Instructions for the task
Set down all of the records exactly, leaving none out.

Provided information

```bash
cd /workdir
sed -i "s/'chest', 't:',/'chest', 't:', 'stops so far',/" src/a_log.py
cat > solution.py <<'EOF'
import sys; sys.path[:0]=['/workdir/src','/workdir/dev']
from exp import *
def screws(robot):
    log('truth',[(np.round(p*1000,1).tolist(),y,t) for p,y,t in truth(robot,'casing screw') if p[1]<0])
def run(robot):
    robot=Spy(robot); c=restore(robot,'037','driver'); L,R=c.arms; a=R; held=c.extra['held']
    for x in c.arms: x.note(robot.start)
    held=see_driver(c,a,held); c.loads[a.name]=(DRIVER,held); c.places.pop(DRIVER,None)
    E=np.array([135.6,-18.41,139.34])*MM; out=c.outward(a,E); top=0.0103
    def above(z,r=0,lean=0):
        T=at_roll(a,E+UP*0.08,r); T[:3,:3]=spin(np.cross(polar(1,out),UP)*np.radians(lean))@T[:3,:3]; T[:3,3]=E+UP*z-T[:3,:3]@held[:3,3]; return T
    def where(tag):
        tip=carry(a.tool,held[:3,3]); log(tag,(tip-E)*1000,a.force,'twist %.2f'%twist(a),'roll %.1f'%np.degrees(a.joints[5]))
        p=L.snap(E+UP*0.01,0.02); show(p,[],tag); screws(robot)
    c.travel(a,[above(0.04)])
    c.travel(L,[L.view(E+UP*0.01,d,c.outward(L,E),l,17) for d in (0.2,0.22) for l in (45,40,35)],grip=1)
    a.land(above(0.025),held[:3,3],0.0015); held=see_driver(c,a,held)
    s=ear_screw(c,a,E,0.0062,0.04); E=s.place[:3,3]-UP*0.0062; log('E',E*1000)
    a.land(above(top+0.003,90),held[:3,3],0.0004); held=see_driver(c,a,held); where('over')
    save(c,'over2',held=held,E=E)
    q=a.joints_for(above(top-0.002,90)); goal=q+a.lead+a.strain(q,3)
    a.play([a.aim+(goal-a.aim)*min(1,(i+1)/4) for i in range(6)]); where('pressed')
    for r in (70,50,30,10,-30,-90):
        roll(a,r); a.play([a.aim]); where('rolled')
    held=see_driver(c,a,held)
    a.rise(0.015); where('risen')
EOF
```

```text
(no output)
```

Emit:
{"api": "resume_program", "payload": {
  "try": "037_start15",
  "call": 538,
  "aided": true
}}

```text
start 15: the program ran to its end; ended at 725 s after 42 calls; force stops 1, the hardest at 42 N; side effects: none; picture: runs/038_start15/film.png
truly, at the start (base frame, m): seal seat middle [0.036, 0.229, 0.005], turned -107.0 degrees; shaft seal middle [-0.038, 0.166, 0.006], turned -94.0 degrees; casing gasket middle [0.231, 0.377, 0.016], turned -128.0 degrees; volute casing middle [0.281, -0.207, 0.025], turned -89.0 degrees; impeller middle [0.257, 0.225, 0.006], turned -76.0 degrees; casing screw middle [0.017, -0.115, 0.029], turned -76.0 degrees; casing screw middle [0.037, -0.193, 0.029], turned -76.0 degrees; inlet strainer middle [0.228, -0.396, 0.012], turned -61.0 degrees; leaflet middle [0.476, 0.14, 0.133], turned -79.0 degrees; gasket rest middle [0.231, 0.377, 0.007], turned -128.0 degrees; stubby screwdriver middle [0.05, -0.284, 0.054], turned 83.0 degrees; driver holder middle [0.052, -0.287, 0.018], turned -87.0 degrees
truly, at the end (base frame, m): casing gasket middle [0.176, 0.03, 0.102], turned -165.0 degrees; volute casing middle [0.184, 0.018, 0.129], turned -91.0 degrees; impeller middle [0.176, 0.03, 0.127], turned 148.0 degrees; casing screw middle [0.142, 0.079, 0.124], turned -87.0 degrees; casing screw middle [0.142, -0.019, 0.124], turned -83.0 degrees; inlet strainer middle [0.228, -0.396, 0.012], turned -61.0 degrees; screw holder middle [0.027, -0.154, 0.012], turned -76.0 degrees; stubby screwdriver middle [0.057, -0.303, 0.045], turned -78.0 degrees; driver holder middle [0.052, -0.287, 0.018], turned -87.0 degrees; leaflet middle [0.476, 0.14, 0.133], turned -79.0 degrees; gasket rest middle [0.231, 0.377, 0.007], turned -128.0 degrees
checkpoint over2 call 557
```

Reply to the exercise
```bash
cd /workdir
sed -i "s/'chest', 't:',/'chest', 't:', 'stops so far',/" src/a_log.py
cat > solution.py <<'EOF'
import sys; sys.path[:0]=['/workdir/src','/workdir/dev']
from exp import *
def screws(robot):
    log('truth',[(np.round(p*1000,1).tolist(),y,t) for p,y,t in truth(robot,'casing screw') if p[1]<0])
def run(robot):
    robot=Spy(robot); c=restore(robot,'037','driver'); L,R=c.arms; a=R; held=c.extra['held']
    for x in c.arms: x.note(robot.start)
    held=see_driver(c,a,held); c.loads[a.name]=(DRIVER,held); c.places.pop(DRIVER,None)
    E=np.array([135.6,-18.41,139.34])*MM; out=c.outward(a,E); top=0.0103
    def above(z,r=0,lean=0):
        T=at_roll(a,E+UP*0.08,r); T[:3,:3]=spin(np.cross(polar(1,out),UP)*np.radians(lean))@T[:3,:3]; T[:3,3]=E+UP*z-T[:3,:3]@held[:3,3]; return T
    def where(tag):
        tip=carry(a.tool,held[:3,3]); log(tag,(tip-E)*1000,a.force,'twist %.2f'%twist(a),'roll %.1f'%np.degrees(a.joints[5]))
        p=L.snap(E+UP*0.01,0.02); show(p,[],tag); screws(robot)
    c.travel(a,[above(0.04)])
    c.travel(L,[L.view(E+UP*0.01,d,c.outward(L,E),l,17) for d in (0.2,0.22) for l in (45,40,35)],grip=1)
    a.land(above(0.025),held[:3,3],0.0015); held=see_driver(c,a,held)
    s=ear_screw(c,a,E,0.0062,0.04); E=s.place[:3,3]-UP*0.0062; log('E',E*1000)
    a.land(above(top+0.003,90),held[:3,3],0.0004); held=see_driver(c,a,held); where('over')
    save(c,'over2',held=held,E=E)
    q=a.joints_for(above(top-0.002,90)); goal=q+a.lead+a.strain(q,3)
    a.play([a.aim+(goal-a.aim)*min(1,(i+1)/4) for i in range(6)]); where('pressed')
    for r in (70,50,30,10,-30,-90):
        roll(a,r); a.play([a.aim]); where('rolled')
    held=see_driver(c,a,held)
    a.rise(0.015); where('risen')
EOF
```

```text
(no output)
```

Emit:
{"api": "resume_program", "payload": {
  "try": "037_start15",
  "call": 538,
  "aided": true
}}

```text
start 15: the program ran to its end; ended at 725 s after 42 calls; force stops 1, the hardest at 42 N; side effects: none; picture: runs/038_start15/film.png
truly, at the start (base frame, m): seal seat middle [0.036, 0.229, 0.005], turned -107.0 degrees; shaft seal middle [-0.038, 0.166, 0.006], turned -94.0 degrees; casing gasket middle [0.231, 0.377, 0.016], turned -128.0 degrees; volute casing middle [0.281, -0.207, 0.025], turned -89.0 degrees; impeller middle [0.257, 0.225, 0.006], turned -76.0 degrees; casing screw middle [0.017, -0.115, 0.029], turned -76.0 degrees; casing screw middle [0.037, -0.193, 0.029], turned -76.0 degrees; inlet strainer middle [0.228, -0.396, 0.012], turned -61.0 degrees; leaflet middle [0.476, 0.14, 0.133], turned -79.0 degrees; gasket rest middle [0.231, 0.377, 0.007], turned -128.0 degrees; stubby screwdriver middle [0.05, -0.284, 0.054], turned 83.0 degrees; driver holder middle [0.052, -0.287, 0.018], turned -87.0 degrees
truly, at the end (base frame, m): casing gasket middle [0.176, 0.03, 0.102], turned -165.0 degrees; volute casing middle [0.184, 0.018, 0.129], turned -91.0 degrees; impeller middle [0.176, 0.03, 0.127], turned 148.0 degrees; casing screw middle [0.142, 0.079, 0.124], turned -87.0 degrees; casing screw middle [0.142, -0.019, 0.124], turned -83.0 degrees; inlet strainer middle [0.228, -0.396, 0.012], turned -61.0 degrees; screw holder middle [0.027, -0.154, 0.012], turned -76.0 degrees; stubby screwdriver middle [0.057, -0.303, 0.045], turned -78.0 degrees; driver holder middle [0.052, -0.287, 0.018], turned -87.0 degrees; leaflet middle [0.476, 0.14, 0.133], turned -79.0 degrees; gasket rest middle [0.231, 0.377, 0.007], turned -128.0 degrees
checkpoint over2 call 557
```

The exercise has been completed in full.